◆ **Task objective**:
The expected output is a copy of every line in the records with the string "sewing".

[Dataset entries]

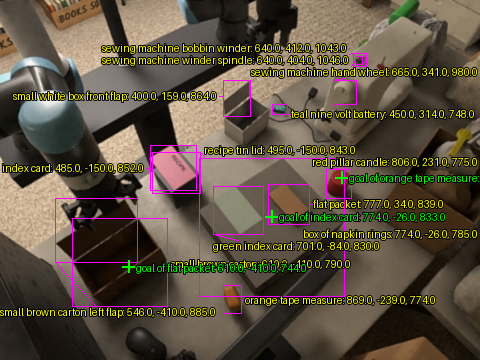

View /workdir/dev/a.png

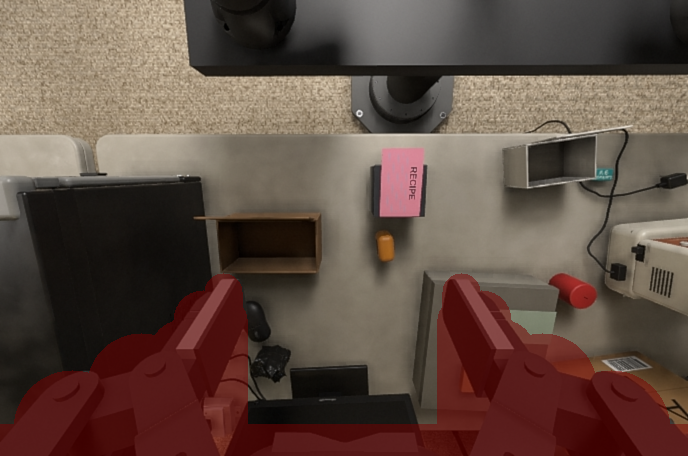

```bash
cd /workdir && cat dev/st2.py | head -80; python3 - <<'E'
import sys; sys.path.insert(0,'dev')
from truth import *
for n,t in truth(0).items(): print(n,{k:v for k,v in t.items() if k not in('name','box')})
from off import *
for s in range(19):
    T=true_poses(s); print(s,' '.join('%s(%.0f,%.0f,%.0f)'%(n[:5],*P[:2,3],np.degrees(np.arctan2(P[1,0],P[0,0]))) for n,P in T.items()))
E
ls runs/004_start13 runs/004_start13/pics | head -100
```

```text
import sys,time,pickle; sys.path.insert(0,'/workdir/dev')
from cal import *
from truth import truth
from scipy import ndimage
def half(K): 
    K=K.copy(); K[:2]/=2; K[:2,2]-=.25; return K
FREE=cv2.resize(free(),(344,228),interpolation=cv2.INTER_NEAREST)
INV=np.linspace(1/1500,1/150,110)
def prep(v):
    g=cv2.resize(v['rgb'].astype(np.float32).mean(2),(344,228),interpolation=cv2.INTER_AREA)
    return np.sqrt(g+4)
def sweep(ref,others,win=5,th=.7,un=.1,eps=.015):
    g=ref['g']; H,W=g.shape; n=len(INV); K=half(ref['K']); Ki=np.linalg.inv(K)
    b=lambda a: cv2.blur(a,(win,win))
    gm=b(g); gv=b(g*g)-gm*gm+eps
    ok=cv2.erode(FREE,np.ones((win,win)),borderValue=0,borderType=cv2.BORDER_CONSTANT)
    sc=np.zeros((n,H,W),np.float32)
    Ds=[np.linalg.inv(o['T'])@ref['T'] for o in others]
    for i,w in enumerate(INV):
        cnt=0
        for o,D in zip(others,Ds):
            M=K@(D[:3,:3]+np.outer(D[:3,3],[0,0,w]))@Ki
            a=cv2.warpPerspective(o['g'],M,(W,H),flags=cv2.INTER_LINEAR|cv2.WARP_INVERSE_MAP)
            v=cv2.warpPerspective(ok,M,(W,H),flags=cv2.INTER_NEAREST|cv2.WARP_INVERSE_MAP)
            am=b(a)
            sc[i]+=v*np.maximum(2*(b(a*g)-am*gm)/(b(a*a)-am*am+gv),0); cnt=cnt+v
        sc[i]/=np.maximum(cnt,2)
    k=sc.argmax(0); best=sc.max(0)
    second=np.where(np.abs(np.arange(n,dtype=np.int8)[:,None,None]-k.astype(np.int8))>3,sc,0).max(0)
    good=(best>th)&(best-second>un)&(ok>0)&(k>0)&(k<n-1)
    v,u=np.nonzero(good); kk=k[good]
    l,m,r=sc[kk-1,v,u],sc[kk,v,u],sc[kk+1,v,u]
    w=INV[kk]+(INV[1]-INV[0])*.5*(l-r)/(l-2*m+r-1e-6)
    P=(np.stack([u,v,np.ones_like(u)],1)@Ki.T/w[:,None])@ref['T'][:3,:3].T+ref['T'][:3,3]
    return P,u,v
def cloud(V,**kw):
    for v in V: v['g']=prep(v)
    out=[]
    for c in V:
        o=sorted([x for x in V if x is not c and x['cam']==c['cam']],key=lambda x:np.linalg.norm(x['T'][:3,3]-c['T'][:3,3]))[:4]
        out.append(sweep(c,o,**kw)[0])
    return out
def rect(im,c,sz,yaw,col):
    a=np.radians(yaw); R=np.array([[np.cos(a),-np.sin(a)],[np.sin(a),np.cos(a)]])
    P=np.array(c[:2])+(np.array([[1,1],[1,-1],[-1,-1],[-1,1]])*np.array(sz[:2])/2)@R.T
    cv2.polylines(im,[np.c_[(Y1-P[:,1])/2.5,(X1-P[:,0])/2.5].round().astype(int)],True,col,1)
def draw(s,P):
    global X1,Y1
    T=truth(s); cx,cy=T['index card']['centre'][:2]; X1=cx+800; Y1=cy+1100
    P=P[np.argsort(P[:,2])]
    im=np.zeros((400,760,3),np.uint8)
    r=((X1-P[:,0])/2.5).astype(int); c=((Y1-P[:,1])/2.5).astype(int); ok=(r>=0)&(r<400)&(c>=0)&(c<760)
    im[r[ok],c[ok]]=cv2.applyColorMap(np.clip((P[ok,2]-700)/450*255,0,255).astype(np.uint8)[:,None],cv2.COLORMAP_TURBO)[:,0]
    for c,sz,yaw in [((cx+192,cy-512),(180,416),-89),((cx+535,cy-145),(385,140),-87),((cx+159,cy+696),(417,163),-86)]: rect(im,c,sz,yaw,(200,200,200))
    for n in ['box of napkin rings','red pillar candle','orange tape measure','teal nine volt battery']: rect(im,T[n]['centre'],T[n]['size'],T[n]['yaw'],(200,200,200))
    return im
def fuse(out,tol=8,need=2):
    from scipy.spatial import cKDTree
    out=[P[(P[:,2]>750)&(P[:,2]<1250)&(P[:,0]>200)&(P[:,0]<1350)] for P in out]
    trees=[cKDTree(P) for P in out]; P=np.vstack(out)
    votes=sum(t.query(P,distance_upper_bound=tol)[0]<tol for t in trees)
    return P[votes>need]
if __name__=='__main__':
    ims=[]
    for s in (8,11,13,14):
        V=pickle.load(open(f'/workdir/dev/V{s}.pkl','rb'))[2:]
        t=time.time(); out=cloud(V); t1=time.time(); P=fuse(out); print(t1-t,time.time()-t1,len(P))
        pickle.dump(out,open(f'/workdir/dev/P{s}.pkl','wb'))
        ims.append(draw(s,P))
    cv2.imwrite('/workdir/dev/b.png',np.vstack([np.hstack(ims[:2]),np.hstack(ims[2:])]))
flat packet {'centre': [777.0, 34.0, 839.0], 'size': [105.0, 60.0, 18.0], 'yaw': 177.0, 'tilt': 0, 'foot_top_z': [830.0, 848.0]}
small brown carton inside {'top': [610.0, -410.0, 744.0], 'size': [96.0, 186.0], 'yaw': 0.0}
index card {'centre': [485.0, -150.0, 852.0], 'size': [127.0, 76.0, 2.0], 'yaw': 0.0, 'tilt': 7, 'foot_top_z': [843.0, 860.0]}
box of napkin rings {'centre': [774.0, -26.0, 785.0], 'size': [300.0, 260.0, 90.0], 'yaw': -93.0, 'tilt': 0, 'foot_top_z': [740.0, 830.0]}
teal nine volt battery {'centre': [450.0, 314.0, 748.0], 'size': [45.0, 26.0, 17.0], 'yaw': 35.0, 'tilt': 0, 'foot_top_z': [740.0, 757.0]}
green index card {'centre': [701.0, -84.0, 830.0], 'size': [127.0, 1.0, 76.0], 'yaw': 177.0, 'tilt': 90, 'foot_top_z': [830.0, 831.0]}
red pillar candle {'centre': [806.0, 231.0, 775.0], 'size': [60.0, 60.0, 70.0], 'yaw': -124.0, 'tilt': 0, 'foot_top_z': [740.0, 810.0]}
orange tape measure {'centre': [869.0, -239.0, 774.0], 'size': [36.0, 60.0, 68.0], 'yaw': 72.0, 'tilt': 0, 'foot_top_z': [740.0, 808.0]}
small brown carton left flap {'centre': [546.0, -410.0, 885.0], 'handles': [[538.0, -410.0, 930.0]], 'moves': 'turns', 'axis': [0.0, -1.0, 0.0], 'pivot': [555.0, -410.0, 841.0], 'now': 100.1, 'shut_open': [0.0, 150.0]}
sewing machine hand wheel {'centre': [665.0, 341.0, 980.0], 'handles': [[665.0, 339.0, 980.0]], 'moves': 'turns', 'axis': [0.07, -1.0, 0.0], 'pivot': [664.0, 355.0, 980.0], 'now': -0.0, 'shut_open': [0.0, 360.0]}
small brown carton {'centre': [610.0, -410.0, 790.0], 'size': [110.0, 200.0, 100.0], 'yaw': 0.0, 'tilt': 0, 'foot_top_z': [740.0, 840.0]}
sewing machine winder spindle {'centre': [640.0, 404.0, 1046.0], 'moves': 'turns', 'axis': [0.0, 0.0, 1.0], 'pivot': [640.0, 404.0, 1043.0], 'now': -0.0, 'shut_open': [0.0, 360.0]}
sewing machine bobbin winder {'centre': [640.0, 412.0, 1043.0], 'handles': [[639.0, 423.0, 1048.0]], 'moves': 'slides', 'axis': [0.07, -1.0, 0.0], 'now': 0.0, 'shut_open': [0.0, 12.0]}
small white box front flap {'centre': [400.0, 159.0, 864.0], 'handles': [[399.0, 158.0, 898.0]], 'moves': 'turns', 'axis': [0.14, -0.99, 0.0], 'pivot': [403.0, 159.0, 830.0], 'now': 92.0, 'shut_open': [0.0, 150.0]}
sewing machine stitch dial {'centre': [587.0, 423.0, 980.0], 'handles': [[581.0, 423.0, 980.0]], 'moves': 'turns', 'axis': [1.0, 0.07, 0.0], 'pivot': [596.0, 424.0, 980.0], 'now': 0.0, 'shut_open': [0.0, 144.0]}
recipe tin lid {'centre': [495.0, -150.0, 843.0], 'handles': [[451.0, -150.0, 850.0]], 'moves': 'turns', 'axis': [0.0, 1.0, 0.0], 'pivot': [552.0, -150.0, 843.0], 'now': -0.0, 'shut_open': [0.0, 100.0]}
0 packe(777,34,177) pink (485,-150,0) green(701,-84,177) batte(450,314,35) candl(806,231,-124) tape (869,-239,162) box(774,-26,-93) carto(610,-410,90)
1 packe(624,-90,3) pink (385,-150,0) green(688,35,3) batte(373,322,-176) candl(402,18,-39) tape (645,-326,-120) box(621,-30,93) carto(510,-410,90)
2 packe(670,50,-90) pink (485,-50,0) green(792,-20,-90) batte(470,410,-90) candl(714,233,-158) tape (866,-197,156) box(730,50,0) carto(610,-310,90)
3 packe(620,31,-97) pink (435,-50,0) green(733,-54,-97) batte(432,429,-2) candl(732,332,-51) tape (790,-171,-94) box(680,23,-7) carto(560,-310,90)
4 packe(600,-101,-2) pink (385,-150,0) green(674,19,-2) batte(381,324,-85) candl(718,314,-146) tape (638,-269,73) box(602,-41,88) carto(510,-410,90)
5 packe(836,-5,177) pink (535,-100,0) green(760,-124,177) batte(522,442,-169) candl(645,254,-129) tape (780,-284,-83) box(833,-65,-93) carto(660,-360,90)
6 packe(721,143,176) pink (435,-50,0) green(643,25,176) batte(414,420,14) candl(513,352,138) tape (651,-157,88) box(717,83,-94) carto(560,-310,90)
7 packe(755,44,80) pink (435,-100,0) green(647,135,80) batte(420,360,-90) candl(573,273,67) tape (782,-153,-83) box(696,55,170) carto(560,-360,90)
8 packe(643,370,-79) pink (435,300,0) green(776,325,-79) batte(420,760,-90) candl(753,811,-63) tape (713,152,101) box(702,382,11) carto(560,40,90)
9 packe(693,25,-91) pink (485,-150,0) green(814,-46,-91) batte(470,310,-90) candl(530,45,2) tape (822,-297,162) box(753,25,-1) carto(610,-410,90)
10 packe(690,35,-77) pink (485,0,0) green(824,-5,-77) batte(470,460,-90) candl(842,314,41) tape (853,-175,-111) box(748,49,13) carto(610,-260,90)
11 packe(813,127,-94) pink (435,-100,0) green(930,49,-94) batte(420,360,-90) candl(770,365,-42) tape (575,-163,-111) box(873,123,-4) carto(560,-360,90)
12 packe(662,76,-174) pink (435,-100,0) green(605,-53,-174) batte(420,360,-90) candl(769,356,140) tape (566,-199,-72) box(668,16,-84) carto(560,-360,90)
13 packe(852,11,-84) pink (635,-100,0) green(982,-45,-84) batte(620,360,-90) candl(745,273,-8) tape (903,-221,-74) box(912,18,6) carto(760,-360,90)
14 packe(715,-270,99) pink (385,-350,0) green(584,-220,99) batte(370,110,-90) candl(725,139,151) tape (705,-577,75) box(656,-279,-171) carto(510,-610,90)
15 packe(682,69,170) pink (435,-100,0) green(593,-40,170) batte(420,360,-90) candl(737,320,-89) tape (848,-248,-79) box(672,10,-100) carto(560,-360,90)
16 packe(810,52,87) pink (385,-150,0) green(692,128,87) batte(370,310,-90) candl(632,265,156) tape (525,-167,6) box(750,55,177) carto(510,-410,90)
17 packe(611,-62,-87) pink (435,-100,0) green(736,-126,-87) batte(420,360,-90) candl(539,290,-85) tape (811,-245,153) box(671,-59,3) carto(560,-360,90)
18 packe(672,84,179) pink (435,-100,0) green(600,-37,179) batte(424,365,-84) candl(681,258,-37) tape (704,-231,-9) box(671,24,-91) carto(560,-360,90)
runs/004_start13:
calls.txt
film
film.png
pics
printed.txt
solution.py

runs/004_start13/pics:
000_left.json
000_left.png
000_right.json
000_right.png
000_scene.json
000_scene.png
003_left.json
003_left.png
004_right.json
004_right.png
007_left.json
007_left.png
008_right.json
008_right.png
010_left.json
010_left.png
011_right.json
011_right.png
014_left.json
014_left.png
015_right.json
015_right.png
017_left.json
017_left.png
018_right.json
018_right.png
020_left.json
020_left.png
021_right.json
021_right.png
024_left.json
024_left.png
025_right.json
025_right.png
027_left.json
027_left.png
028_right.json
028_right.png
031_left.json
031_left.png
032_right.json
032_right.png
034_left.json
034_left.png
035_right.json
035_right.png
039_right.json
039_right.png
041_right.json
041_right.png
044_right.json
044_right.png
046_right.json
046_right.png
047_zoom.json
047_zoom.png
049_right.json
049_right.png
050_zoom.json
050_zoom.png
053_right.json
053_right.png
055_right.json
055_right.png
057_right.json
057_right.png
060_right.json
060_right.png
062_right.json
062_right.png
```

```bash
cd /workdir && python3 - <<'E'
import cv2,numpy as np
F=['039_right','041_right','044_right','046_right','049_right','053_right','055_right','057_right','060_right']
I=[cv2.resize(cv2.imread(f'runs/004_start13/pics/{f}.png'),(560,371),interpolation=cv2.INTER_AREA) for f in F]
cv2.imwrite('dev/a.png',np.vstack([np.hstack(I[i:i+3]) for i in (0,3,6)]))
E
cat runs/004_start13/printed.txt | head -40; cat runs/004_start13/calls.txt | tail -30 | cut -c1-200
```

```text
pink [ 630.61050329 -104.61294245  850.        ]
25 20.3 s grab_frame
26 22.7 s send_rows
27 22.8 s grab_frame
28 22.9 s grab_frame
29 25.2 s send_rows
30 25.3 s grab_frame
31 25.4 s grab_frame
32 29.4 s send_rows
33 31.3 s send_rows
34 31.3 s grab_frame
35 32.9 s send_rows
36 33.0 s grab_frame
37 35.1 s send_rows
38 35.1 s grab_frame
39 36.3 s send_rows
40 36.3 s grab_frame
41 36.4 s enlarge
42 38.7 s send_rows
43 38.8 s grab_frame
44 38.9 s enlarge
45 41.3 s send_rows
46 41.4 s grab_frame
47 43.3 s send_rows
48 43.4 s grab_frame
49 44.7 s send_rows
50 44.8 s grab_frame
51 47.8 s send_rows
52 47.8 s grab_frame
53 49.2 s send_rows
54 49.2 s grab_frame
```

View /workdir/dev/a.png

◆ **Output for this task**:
sewing machine hand wheel {'centre': [665.0, 341.0, 980.0], 'handles': [[665.0, 339.0, 980.0]], 'moves': 'turns', 'axis': [0.07, -1.0, 0.0], 'pivot': [664.0, 355.0, 980.0], 'now': -0.0, 'shut_open': [0.0, 360.0]}
sewing machine winder spindle {'centre': [640.0, 404.0, 1046.0], 'moves': 'turns', 'axis': [0.0, 0.0, 1.0], 'pivot': [640.0, 404.0, 1043.0], 'now': -0.0, 'shut_open': [0.0, 360.0]}
sewing machine bobbin winder {'centre': [640.0, 412.0, 1043.0], 'handles': [[639.0, 423.0, 1048.0]], 'moves': 'slides', 'axis': [0.07, -1.0, 0.0], 'now': 0.0, 'shut_open': [0.0, 12.0]}
sewing machine stitch dial {'centre': [587.0, 423.0, 980.0], 'handles': [[581.0, 423.0, 980.0]], 'moves': 'turns', 'axis': [1.0, 0.07, 0.0], 'pivot': [596.0, 424.0, 980.0], 'now': 0.0, 'shut_open': [0.0, 144.0]}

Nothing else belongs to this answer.